On the flip side, a recent 50-home development in Warrenton, Va., put in a fiber backbone with six jacks per home and was able to add an extra $2,300 per home in revenue.

Key Questions

Before setting up relationships with a phone company or cable company, there are some basic questions to ask. Obviously, dealing with a large national provider or local carrier is safer than working with small providers who may be new at building headends.

"You should find out if the service provider plans to run cable or fiber in the ground," says David Foote, CTO at Hitachi Telecom. "The great aspect of fiber is that the technology can change, but the fiber doesn't have to be upgraded. The changes occur in the electronics, not in the fiber. Unless a builder wants to have the latest and greatest, he should stick with the standard fiber manufacturers, like Corning or OFS. There are some new fibers, such as plastic optical fiber (POF), but in general you will not need cuttingedge products." Foote says only mixed-use commercial/ residential environments with large commercial facilities would require new fiber technology, which offers up to 20-times improvement in speed over existing fiber.

Foote also advises builders to ask if the carrier plans to offer Fiber to the Curb (FTTC) or Fiber to the Home (FTTH). FTTC systems bring fiber to a street-side pedestal serving eight to 10 houses. From the pedestal, copper is run to each home's Optical Network Unit (ONU) mounted on the side of the house. FTTH systems bring the fiber all the way to the Optical Network Terminal (ONT) on the side of each home.

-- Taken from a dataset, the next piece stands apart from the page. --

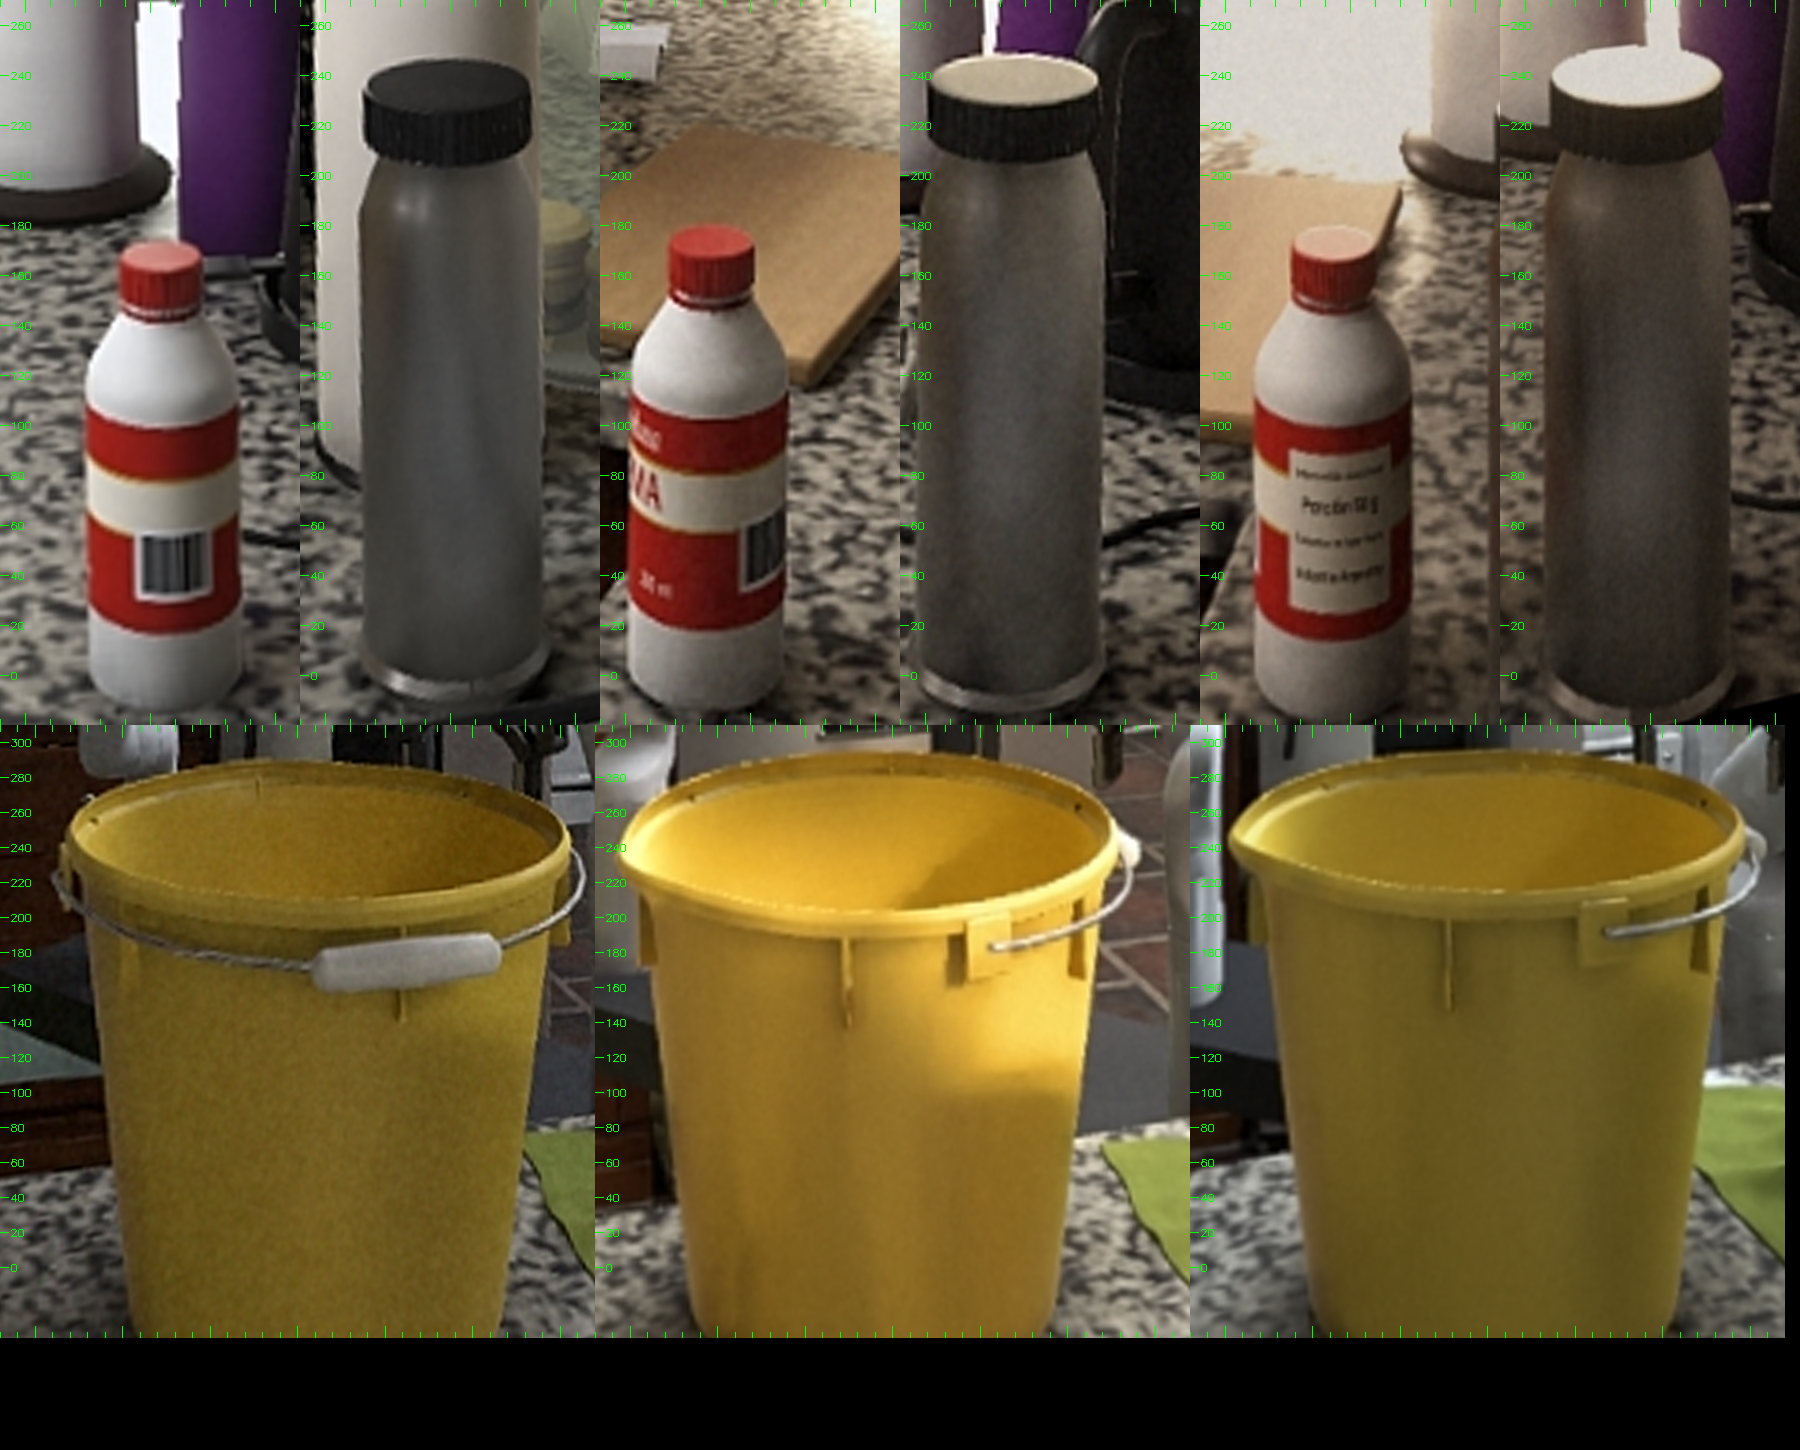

"FTTH will always offer greater capacity than FTTC systems," says Foote. "People can't imagine that higher bandwidth is needed, but history shows that an application will eventually be invented to fill it. Copper is a bandwidth chokepoint from a technical standpoint." That is especially true of twisted-pair plain-old-telephone wire. Coax in the home can carry up to 2GB, while Cat 5 wiring can carry 100MB and Cat 6 carries up to 1GB.

Recent data from the Fiber Optic Communities of the United States shows a large delta between homes "passed" with fiber versus those actually connected. There are 2.7 million houses with fiber running in front of the house, but only 322,000 of them are connected. Why? "The last 100 feet is expensive," says Foote. "Plus, builders don't have the mentality of wanting to be in the networking business, so they don't sell the corresponding services."

Foote recommends that builders deploy a fiber network on their own, then go out and find a service provider. "If you can't find a service provider, build it yourself and run it. With no competition, it's a slam dunk business-wise," he says, because eventually a service provider is going to want to capture your homebuyers as customers.

Once you get into the home, the copper chokepoint must be avoided. One solution is a new development from Winegard. Its Home Run Bundle technology can stack HDTV, high-speed Internet and phone signals all on a single coax cable. The system requires a specific type of antenna said to resolve digital reception issues. The system is designed for retrofit environments, but can also be used in greenfield situations.


Service Subscriber Forecasts 2006 vs. 2010

Cable TV:
2006 - 68.4 M
2010 - 68.4 M

High-speed Internet:
2006 - 50 M
2010 - 77 M

Cable VoIP:
2006 - 5.9 M
2010 - 18.5 M

Satellite TV:
2006 - 29 M
2009 - 31 M

Sources: Bank of America Securities, Strategy Analytics, Bernstein Research, The Bridge Weekly Newsletter

Individually, the growth rates for broadband and VoIP are still rapid, while satellite TV and cable TV are already mature markets. These services bundled together make up the market for a potential triple-play service offering from builders.


Triple Play By The Numbers

$200 - Average one-time fee per home paid by utilities to builders for the right to market to the homeowners.

100 - Minimum number of homes in a development in which a fiber infrastructure makes sense.

$1,500 - Per home cost to construct a headend and trench for fiber.

80% - Percentage of total infrastructure cost devoted to trenching for fiber.